- Developer: Imageepoch
- Publisher: Nippon Ichi Software
- Platforms: PlayStation Portable, PlayStation Vita, Microsoft Windows
- Release: PSP JP: November 18, 2010; PlayStation Vita JP: November 28, 2013; NA: February 3, 2015; EU: February 6, 2015; Windows January 11, 2017
- Genre: Role-playing
- Mode: Single-player

= Criminal Girls: Invite Only =

2010 video game

Criminal Girls: Invite Only (Note: Known in Japan as Criminal Girls: Invitation (クリミナルガールズ INVITATION, Kuriminaru Gāruzu INVITATION)) is a role-playing video game developed by Imageepoch and published by Nippon Ichi Software. It was originally released as Criminal Girls (Note: (クリミナルガールズ, Kuriminaru Gāruzu)) on November 18, 2010 for PlayStation Portable, in Japan only. An enhanced port for PlayStation Vita was released in Japan on November 28, 2013, and the rest of the world in February 2015, and for Steam on January 11, 2017. The "unabashedly risqué Japanese game" was controversially censored for its Western release, by "stripping the sound and obscuring the action".

== Plot ==
The main character is sent to hell and tasked with rehabilitating seven girls.

== Gameplay ==
Gameplay involves a lot of dungeon crawling and other RPG elements.

== Reception ==

The PlayStation Vita and PC versions received "mixed" reviews according to the review aggregation website Metacritic.

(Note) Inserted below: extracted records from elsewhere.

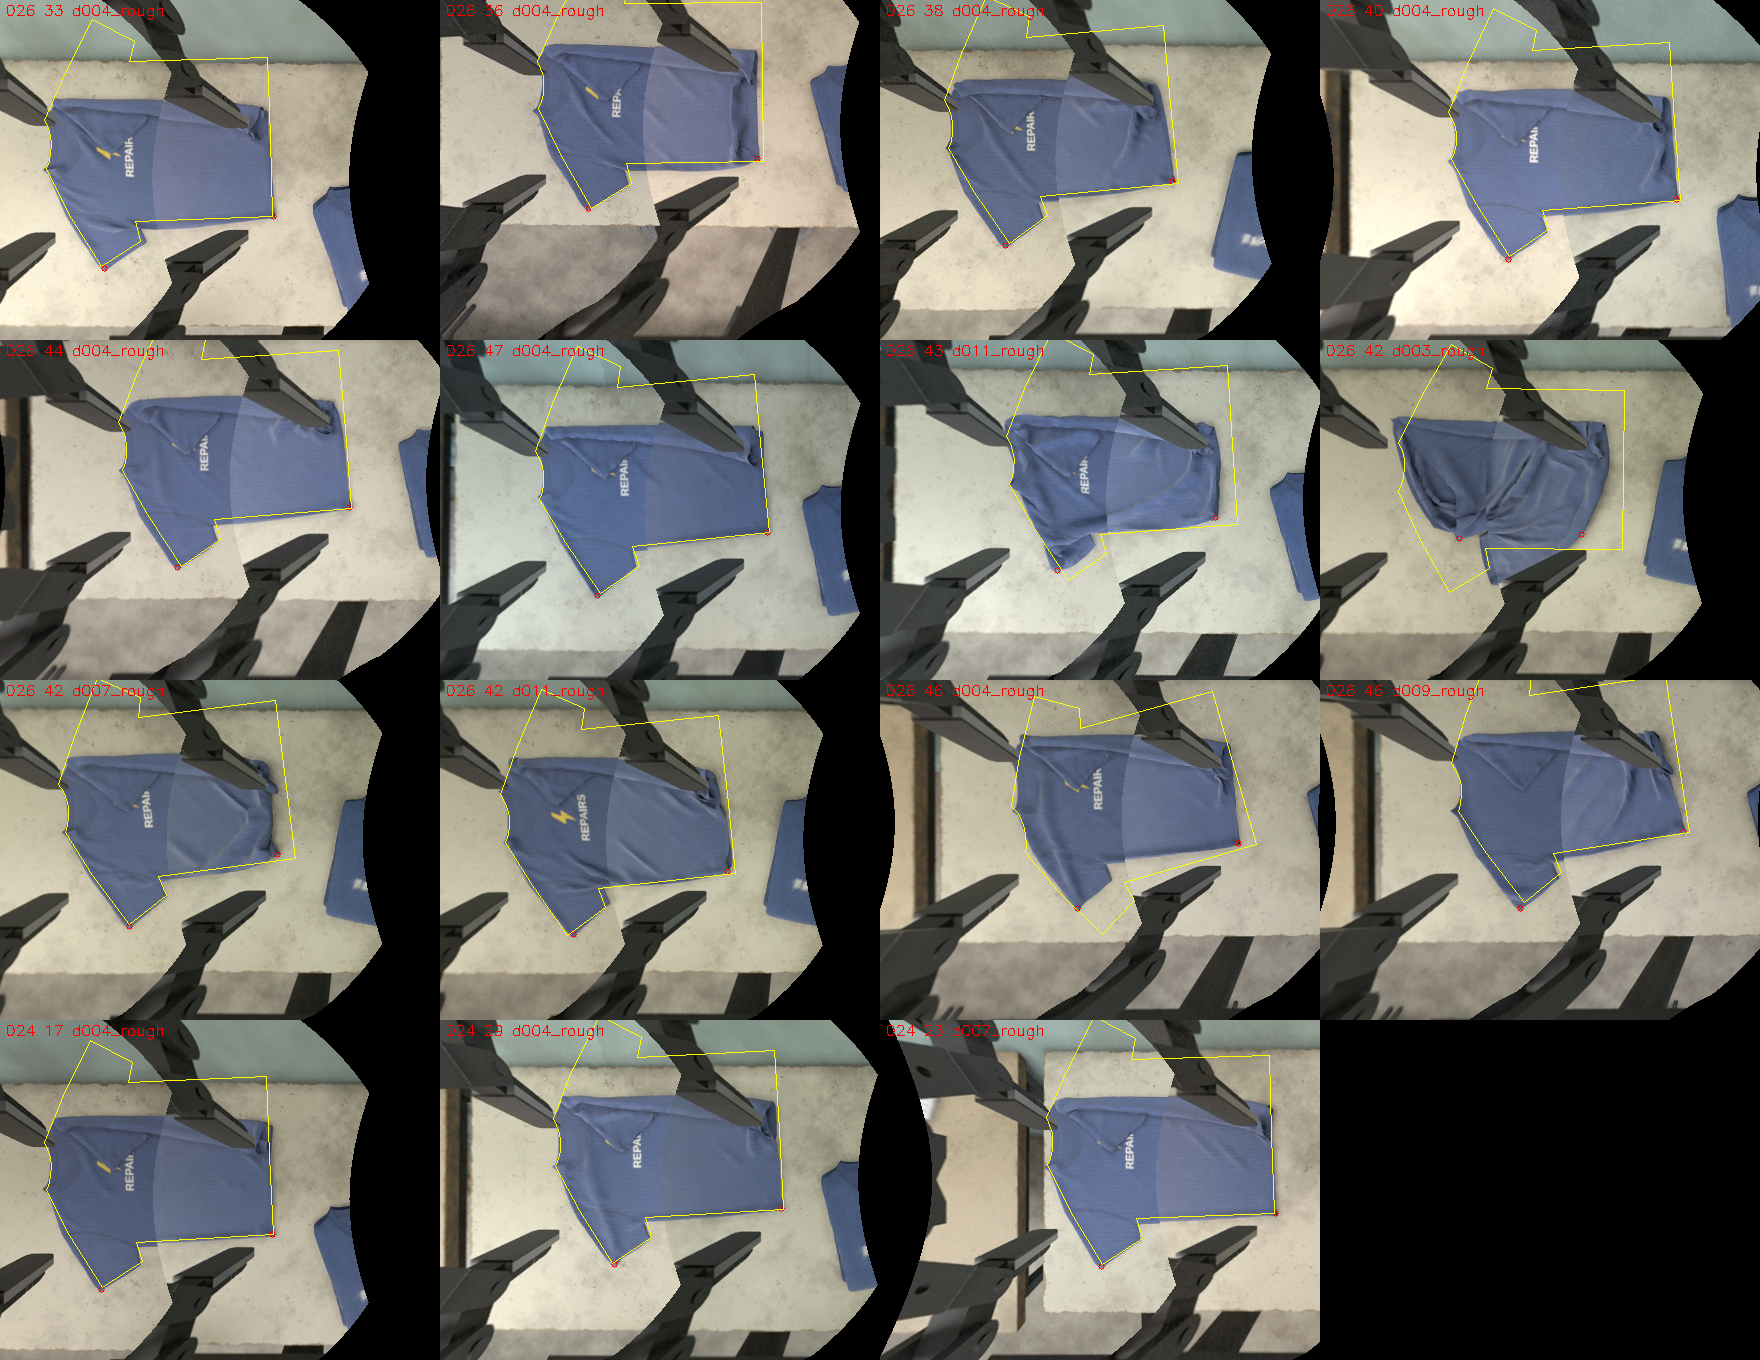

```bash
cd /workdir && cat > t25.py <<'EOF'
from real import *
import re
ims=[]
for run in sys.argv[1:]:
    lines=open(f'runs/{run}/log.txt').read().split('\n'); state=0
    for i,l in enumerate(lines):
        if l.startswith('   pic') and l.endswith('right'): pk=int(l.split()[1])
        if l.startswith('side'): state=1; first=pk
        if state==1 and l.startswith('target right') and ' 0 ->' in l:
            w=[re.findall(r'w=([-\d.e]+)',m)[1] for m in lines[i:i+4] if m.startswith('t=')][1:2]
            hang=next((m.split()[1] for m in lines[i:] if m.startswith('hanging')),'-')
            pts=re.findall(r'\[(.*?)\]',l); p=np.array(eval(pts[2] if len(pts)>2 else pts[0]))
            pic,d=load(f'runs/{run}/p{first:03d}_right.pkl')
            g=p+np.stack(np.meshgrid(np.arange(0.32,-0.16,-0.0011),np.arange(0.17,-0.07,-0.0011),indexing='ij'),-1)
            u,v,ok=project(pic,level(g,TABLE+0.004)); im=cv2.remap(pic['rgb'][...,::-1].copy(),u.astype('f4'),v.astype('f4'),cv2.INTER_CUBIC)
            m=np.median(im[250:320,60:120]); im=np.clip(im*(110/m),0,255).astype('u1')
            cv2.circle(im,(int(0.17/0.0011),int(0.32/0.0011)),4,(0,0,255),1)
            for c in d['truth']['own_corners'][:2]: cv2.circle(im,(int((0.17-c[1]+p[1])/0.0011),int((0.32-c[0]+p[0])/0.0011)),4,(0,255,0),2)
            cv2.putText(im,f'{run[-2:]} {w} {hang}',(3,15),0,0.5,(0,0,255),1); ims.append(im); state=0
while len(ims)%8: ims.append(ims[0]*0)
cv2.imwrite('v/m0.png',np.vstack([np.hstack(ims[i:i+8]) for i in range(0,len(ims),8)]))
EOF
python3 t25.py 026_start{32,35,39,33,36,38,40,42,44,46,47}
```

GameSpot thought the combat was let down by the "tedious design" and "perverse activities". In Japan, Famitsu gave it a score of 28 out 40 for the PSP version, and 29 out of 40 for the PlayStation Vita version.

Aggregate score
| Aggregator | Score |
|---|---|
| Metacritic | (PC) 65/100 (Vita) 55/100 |

Review scores
| Publication | Score |
|---|---|
| 4Players | 55% |
| Destructoid | 8/10 |
| Famitsu | (Vita) 29/40 (PSP) 28/40 |
| GameSpot | 4/10 |
| GameZone | 8/10 |
| Hardcore Gamer | 2.5/5 |
| Pocket Gamer | 3/5 |
| Push Square | 4/10 |
| RPGamer | 2.5/5 |
| RPGFan | 65% |
| The Digital Fix | 3/10 |
| The Observer | 1/5 |

== Legacy ==
A sequel entitled Criminal Girls 2: Party Favors was released in Japan on November 26, 2015, and in the rest of the world in 2016.